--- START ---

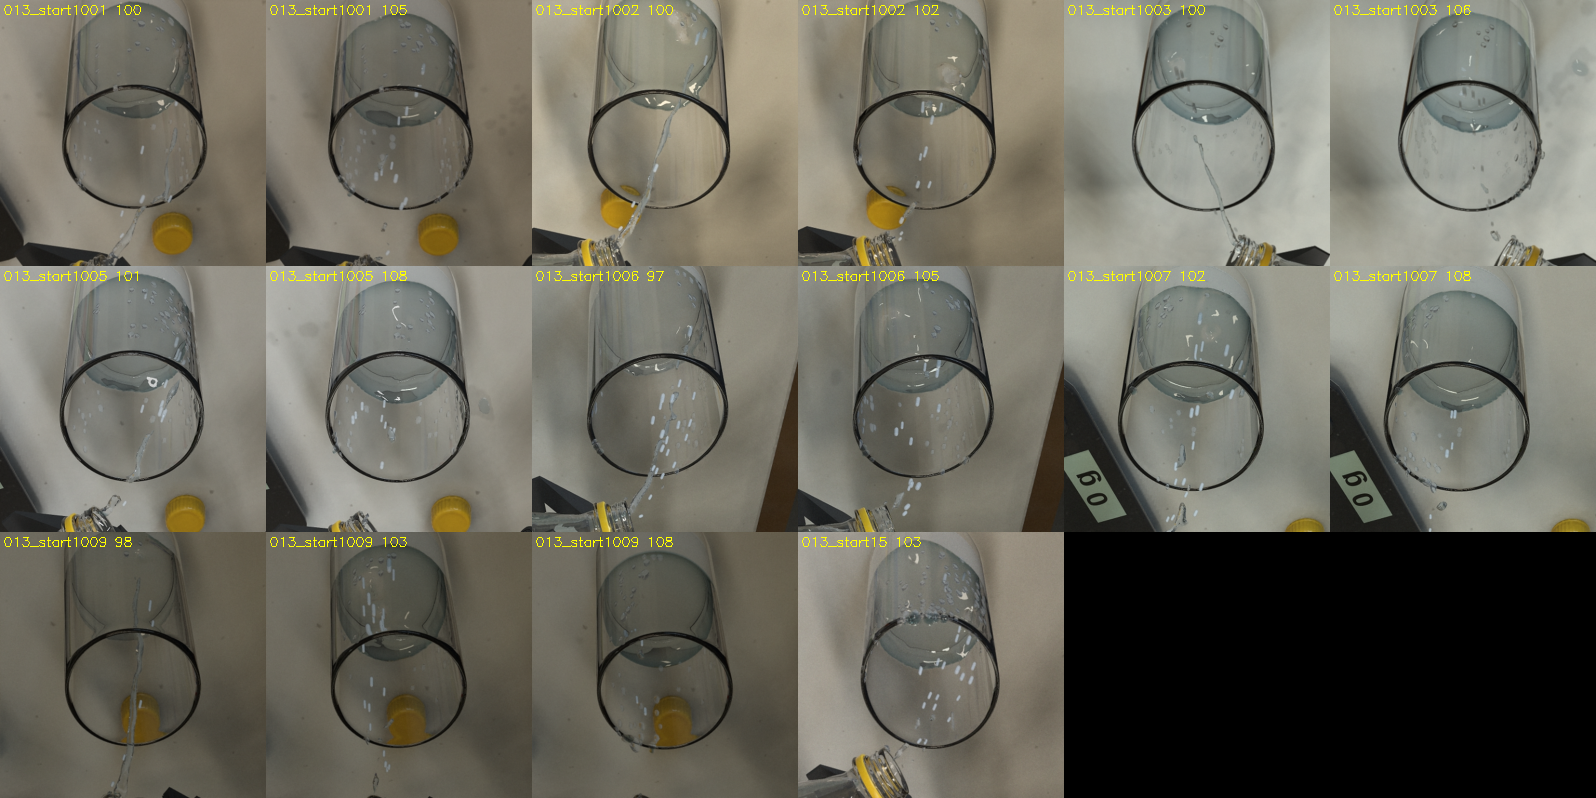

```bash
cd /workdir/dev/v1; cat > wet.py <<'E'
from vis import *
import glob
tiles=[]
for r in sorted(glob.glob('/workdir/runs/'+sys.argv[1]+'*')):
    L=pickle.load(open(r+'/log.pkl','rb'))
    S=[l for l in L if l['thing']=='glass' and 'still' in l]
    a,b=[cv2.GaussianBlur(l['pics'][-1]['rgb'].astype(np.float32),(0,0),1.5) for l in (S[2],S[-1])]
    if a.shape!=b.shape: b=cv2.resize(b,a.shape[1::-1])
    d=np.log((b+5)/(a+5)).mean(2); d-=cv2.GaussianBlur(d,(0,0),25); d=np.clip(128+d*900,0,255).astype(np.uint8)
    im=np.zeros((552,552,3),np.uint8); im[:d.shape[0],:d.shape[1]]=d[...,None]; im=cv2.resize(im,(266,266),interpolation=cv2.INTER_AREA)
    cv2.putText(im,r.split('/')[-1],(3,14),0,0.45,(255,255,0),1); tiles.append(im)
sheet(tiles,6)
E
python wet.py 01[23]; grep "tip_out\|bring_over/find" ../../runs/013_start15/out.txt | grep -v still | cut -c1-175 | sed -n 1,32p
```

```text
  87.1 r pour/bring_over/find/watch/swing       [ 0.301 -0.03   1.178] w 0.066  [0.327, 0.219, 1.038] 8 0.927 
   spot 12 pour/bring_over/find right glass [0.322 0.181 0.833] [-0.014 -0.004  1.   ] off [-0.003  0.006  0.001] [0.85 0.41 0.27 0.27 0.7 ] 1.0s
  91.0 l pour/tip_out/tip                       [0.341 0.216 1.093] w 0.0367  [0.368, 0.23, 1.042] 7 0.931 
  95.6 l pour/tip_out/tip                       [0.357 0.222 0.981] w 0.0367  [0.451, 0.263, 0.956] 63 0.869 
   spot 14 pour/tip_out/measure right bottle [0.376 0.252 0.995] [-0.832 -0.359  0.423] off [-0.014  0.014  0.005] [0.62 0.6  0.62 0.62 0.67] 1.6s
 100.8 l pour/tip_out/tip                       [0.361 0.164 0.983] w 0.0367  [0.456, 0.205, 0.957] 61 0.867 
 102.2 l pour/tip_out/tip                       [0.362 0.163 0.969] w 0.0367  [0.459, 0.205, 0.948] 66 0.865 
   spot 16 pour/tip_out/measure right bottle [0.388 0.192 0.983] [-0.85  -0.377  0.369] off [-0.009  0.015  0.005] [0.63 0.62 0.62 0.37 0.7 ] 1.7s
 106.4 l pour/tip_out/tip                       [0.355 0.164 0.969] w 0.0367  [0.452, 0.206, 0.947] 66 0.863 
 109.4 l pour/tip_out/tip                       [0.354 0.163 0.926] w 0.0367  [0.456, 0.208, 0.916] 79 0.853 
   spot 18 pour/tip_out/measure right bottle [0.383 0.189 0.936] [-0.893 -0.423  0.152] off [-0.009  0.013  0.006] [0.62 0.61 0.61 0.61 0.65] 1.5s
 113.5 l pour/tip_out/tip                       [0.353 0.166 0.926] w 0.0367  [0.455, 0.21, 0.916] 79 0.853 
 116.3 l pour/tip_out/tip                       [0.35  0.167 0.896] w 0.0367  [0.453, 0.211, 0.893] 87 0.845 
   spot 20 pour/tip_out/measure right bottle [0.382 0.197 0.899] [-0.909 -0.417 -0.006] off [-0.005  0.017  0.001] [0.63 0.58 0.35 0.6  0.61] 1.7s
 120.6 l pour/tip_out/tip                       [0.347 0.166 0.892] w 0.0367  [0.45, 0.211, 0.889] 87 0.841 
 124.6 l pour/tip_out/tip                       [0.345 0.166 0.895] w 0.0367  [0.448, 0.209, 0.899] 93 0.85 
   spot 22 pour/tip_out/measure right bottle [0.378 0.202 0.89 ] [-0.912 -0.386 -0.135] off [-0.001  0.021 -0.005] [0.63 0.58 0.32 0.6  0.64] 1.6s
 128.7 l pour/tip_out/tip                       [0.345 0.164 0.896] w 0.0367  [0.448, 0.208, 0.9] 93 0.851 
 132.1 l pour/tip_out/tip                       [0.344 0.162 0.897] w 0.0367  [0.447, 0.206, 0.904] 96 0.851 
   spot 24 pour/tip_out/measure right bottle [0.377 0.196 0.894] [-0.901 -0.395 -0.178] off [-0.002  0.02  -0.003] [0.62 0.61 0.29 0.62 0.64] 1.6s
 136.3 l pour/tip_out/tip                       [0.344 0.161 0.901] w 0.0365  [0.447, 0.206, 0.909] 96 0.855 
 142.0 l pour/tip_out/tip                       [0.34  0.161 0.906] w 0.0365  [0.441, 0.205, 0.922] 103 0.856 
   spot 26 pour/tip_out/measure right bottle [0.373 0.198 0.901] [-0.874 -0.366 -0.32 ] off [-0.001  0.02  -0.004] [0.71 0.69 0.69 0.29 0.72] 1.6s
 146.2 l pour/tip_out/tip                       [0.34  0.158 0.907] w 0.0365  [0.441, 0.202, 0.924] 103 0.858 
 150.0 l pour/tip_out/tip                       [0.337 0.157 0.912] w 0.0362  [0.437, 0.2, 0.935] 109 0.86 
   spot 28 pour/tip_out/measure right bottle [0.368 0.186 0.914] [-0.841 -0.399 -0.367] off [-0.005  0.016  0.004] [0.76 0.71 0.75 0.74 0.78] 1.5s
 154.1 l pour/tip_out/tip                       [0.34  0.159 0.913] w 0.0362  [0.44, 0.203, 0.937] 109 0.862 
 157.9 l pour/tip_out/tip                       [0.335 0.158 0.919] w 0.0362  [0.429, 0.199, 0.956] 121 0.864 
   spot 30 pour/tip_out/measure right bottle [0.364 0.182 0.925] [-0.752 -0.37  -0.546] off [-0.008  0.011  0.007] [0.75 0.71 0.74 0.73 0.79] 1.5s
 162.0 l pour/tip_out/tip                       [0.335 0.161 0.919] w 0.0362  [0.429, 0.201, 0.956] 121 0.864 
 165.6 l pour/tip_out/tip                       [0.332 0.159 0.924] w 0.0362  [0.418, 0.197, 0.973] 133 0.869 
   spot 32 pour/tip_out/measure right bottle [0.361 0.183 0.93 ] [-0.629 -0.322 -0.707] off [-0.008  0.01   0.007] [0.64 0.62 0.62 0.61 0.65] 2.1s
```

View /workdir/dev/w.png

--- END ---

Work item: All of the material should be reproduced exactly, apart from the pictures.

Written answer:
```bash
cd /workdir/dev/v1; cat > wet.py <<'E'
from vis import *
import glob
tiles=[]
for r in sorted(glob.glob('/workdir/runs/'+sys.argv[1]+'*')):
    L=pickle.load(open(r+'/log.pkl','rb'))
    S=[l for l in L if l['thing']=='glass' and 'still' in l]
    a,b=[cv2.GaussianBlur(l['pics'][-1]['rgb'].astype(np.float32),(0,0),1.5) for l in (S[2],S[-1])]
    if a.shape!=b.shape: b=cv2.resize(b,a.shape[1::-1])
    d=np.log((b+5)/(a+5)).mean(2); d-=cv2.GaussianBlur(d,(0,0),25); d=np.clip(128+d*900,0,255).astype(np.uint8)
    im=np.zeros((552,552,3),np.uint8); im[:d.shape[0],:d.shape[1]]=d[...,None]; im=cv2.resize(im,(266,266),interpolation=cv2.INTER_AREA)
    cv2.putText(im,r.split('/')[-1],(3,14),0,0.45,(255,255,0),1); tiles.append(im)
sheet(tiles,6)
E
python wet.py 01[23]; grep "tip_out\|bring_over/find" ../../runs/013_start15/out.txt | grep -v still | cut -c1-175 | sed -n 1,32p
```

```text
  87.1 r pour/bring_over/find/watch/swing       [ 0.301 -0.03   1.178] w 0.066  [0.327, 0.219, 1.038] 8 0.927 
   spot 12 pour/bring_over/find right glass [0.322 0.181 0.833] [-0.014 -0.004  1.   ] off [-0.003  0.006  0.001] [0.85 0.41 0.27 0.27 0.7 ] 1.0s
  91.0 l pour/tip_out/tip                       [0.341 0.216 1.093] w 0.0367  [0.368, 0.23, 1.042] 7 0.931 
  95.6 l pour/tip_out/tip                       [0.357 0.222 0.981] w 0.0367  [0.451, 0.263, 0.956] 63 0.869 
   spot 14 pour/tip_out/measure right bottle [0.376 0.252 0.995] [-0.832 -0.359  0.423] off [-0.014  0.014  0.005] [0.62 0.6  0.62 0.62 0.67] 1.6s
 100.8 l pour/tip_out/tip                       [0.361 0.164 0.983] w 0.0367  [0.456, 0.205, 0.957] 61 0.867 
 102.2 l pour/tip_out/tip                       [0.362 0.163 0.969] w 0.0367  [0.459, 0.205, 0.948] 66 0.865 
   spot 16 pour/tip_out/measure right bottle [0.388 0.192 0.983] [-0.85  -0.377  0.369] off [-0.009  0.015  0.005] [0.63 0.62 0.62 0.37 0.7 ] 1.7s
 106.4 l pour/tip_out/tip                       [0.355 0.164 0.969] w 0.0367  [0.452, 0.206, 0.947] 66 0.863 
 109.4 l pour/tip_out/tip                       [0.354 0.163 0.926] w 0.0367  [0.456, 0.208, 0.916] 79 0.853 
   spot 18 pour/tip_out/measure right bottle [0.383 0.189 0.936] [-0.893 -0.423  0.152] off [-0.009  0.013  0.006] [0.62 0.61 0.61 0.61 0.65] 1.5s
 113.5 l pour/tip_out/tip                       [0.353 0.166 0.926] w 0.0367  [0.455, 0.21, 0.916] 79 0.853 
 116.3 l pour/tip_out/tip                       [0.35  0.167 0.896] w 0.0367  [0.453, 0.211, 0.893] 87 0.845 
   spot 20 pour/tip_out/measure right bottle [0.382 0.197 0.899] [-0.909 -0.417 -0.006] off [-0.005  0.017  0.001] [0.63 0.58 0.35 0.6  0.61] 1.7s
 120.6 l pour/tip_out/tip                       [0.347 0.166 0.892] w 0.0367  [0.45, 0.211, 0.889] 87 0.841 
 124.6 l pour/tip_out/tip                       [0.345 0.166 0.895] w 0.0367  [0.448, 0.209, 0.899] 93 0.85 
   spot 22 pour/tip_out/measure right bottle [0.378 0.202 0.89 ] [-0.912 -0.386 -0.135] off [-0.001  0.021 -0.005] [0.63 0.58 0.32 0.6  0.64] 1.6s
 128.7 l pour/tip_out/tip                       [0.345 0.164 0.896] w 0.0367  [0.448, 0.208, 0.9] 93 0.851 
 132.1 l pour/tip_out/tip                       [0.344 0.162 0.897] w 0.0367  [0.447, 0.206, 0.904] 96 0.851 
   spot 24 pour/tip_out/measure right bottle [0.377 0.196 0.894] [-0.901 -0.395 -0.178] off [-0.002  0.02  -0.003] [0.62 0.61 0.29 0.62 0.64] 1.6s
 136.3 l pour/tip_out/tip                       [0.344 0.161 0.901] w 0.0365  [0.447, 0.206, 0.909] 96 0.855 
 142.0 l pour/tip_out/tip                       [0.34  0.161 0.906] w 0.0365  [0.441, 0.205, 0.922] 103 0.856 
   spot 26 pour/tip_out/measure right bottle [0.373 0.198 0.901] [-0.874 -0.366 -0.32 ] off [-0.001  0.02  -0.004] [0.71 0.69 0.69 0.29 0.72] 1.6s
 146.2 l pour/tip_out/tip                       [0.34  0.158 0.907] w 0.0365  [0.441, 0.202, 0.924] 103 0.858 
 150.0 l pour/tip_out/tip                       [0.337 0.157 0.912] w 0.0362  [0.437, 0.2, 0.935] 109 0.86 
   spot 28 pour/tip_out/measure right bottle [0.368 0.186 0.914] [-0.841 -0.399 -0.367] off [-0.005  0.016  0.004] [0.76 0.71 0.75 0.74 0.78] 1.5s
 154.1 l pour/tip_out/tip                       [0.34  0.159 0.913] w 0.0362  [0.44, 0.203, 0.937] 109 0.862 
 157.9 l pour/tip_out/tip                       [0.335 0.158 0.919] w 0.0362  [0.429, 0.199, 0.956] 121 0.864 
   spot 30 pour/tip_out/measure right bottle [0.364 0.182 0.925] [-0.752 -0.37  -0.546] off [-0.008  0.011  0.007] [0.75 0.71 0.74 0.73 0.79] 1.5s
 162.0 l pour/tip_out/tip                       [0.335 0.161 0.919] w 0.0362  [0.429, 0.201, 0.956] 121 0.864 
 165.6 l pour/tip_out/tip                       [0.332 0.159 0.924] w 0.0362  [0.418, 0.197, 0.973] 133 0.869 
   spot 32 pour/tip_out/measure right bottle [0.361 0.183 0.93 ] [-0.629 -0.322 -0.707] off [-0.008  0.01   0.007] [0.64 0.62 0.62 0.61 0.65] 2.1s
```

View /workdir/dev/w.png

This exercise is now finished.